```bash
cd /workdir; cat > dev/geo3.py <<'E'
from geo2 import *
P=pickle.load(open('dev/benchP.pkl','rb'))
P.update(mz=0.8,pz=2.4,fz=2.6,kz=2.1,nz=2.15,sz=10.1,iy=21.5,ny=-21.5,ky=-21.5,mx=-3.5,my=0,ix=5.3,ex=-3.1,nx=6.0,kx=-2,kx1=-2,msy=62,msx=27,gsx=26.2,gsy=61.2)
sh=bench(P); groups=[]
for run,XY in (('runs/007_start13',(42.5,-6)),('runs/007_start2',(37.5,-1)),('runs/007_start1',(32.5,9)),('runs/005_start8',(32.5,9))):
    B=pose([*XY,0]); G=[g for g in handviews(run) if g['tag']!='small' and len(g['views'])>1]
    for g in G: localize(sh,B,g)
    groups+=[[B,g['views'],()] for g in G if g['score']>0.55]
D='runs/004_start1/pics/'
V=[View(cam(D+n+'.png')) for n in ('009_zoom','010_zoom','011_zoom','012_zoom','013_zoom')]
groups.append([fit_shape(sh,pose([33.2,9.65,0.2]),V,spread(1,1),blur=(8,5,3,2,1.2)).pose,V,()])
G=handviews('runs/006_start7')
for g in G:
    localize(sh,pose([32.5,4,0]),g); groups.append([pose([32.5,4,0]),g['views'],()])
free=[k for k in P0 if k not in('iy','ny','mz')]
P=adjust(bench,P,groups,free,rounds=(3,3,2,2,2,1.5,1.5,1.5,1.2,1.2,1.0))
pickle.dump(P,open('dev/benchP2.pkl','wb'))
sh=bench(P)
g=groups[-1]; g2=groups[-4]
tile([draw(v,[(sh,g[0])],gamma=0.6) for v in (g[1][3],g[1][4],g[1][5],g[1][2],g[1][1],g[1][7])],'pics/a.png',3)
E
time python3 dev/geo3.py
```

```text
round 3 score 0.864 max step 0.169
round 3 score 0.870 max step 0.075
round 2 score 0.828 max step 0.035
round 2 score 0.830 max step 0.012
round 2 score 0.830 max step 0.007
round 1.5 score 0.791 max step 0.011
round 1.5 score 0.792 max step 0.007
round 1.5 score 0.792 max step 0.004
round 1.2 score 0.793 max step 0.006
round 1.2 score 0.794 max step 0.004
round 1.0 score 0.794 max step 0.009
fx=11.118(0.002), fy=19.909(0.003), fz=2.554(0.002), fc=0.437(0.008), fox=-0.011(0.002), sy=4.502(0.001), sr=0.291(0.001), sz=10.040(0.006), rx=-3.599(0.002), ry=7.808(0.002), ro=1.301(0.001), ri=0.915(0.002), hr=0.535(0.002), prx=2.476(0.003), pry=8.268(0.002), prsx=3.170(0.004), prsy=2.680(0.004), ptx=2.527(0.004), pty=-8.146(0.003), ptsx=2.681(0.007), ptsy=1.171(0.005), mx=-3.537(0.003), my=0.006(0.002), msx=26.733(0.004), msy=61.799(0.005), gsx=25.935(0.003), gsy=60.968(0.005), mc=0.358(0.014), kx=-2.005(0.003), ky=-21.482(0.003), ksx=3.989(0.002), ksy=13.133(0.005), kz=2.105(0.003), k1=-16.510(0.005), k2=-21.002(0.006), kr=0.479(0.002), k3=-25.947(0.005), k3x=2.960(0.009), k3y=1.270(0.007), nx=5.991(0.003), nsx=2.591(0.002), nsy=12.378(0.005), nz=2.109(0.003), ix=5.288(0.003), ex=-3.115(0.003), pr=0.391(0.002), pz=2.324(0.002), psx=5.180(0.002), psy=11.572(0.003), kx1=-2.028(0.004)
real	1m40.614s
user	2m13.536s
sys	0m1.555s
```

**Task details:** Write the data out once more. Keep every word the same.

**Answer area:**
```bash
cd /workdir; cat > dev/geo3.py <<'E'
from geo2 import *
P=pickle.load(open('dev/benchP.pkl','rb'))
P.update(mz=0.8,pz=2.4,fz=2.6,kz=2.1,nz=2.15,sz=10.1,iy=21.5,ny=-21.5,ky=-21.5,mx=-3.5,my=0,ix=5.3,ex=-3.1,nx=6.0,kx=-2,kx1=-2,msy=62,msx=27,gsx=26.2,gsy=61.2)
sh=bench(P); groups=[]
for run,XY in (('runs/007_start13',(42.5,-6)),('runs/007_start2',(37.5,-1)),('runs/007_start1',(32.5,9)),('runs/005_start8',(32.5,9))):
    B=pose([*XY,0]); G=[g for g in handviews(run) if g['tag']!='small' and len(g['views'])>1]
    for g in G: localize(sh,B,g)
    groups+=[[B,g['views'],()] for g in G if g['score']>0.55]
D='runs/004_start1/pics/'
V=[View(cam(D+n+'.png')) for n in ('009_zoom','010_zoom','011_zoom','012_zoom','013_zoom')]
groups.append([fit_shape(sh,pose([33.2,9.65,0.2]),V,spread(1,1),blur=(8,5,3,2,1.2)).pose,V,()])
G=handviews('runs/006_start7')
for g in G:
    localize(sh,pose([32.5,4,0]),g); groups.append([pose([32.5,4,0]),g['views'],()])
free=[k for k in P0 if k not in('iy','ny','mz')]
P=adjust(bench,P,groups,free,rounds=(3,3,2,2,2,1.5,1.5,1.5,1.2,1.2,1.0))
pickle.dump(P,open('dev/benchP2.pkl','wb'))
sh=bench(P)
g=groups[-1]; g2=groups[-4]
tile([draw(v,[(sh,g[0])],gamma=0.6) for v in (g[1][3],g[1][4],g[1][5],g[1][2],g[1][1],g[1][7])],'pics/a.png',3)
E
time python3 dev/geo3.py
```

```text
round 3 score 0.864 max step 0.169
round 3 score 0.870 max step 0.075
round 2 score 0.828 max step 0.035
round 2 score 0.830 max step 0.012
round 2 score 0.830 max step 0.007
round 1.5 score 0.791 max step 0.011
round 1.5 score 0.792 max step 0.007
round 1.5 score 0.792 max step 0.004
round 1.2 score 0.793 max step 0.006
round 1.2 score 0.794 max step 0.004
round 1.0 score 0.794 max step 0.009
fx=11.118(0.002), fy=19.909(0.003), fz=2.554(0.002), fc=0.437(0.008), fox=-0.011(0.002), sy=4.502(0.001), sr=0.291(0.001), sz=10.040(0.006), rx=-3.599(0.002), ry=7.808(0.002), ro=1.301(0.001), ri=0.915(0.002), hr=0.535(0.002), prx=2.476(0.003), pry=8.268(0.002), prsx=3.170(0.004), prsy=2.680(0.004), ptx=2.527(0.004), pty=-8.146(0.003), ptsx=2.681(0.007), ptsy=1.171(0.005), mx=-3.537(0.003), my=0.006(0.002), msx=26.733(0.004), msy=61.799(0.005), gsx=25.935(0.003), gsy=60.968(0.005), mc=0.358(0.014), kx=-2.005(0.003), ky=-21.482(0.003), ksx=3.989(0.002), ksy=13.133(0.005), kz=2.105(0.003), k1=-16.510(0.005), k2=-21.002(0.006), kr=0.479(0.002), k3=-25.947(0.005), k3x=2.960(0.009), k3y=1.270(0.007), nx=5.991(0.003), nsx=2.591(0.002), nsy=12.378(0.005), nz=2.109(0.003), ix=5.288(0.003), ex=-3.115(0.003), pr=0.391(0.002), pz=2.324(0.002), psx=5.180(0.002), psy=11.572(0.003), kx1=-2.028(0.004)
real	1m40.614s
user	2m13.536s
sys	0m1.555s
```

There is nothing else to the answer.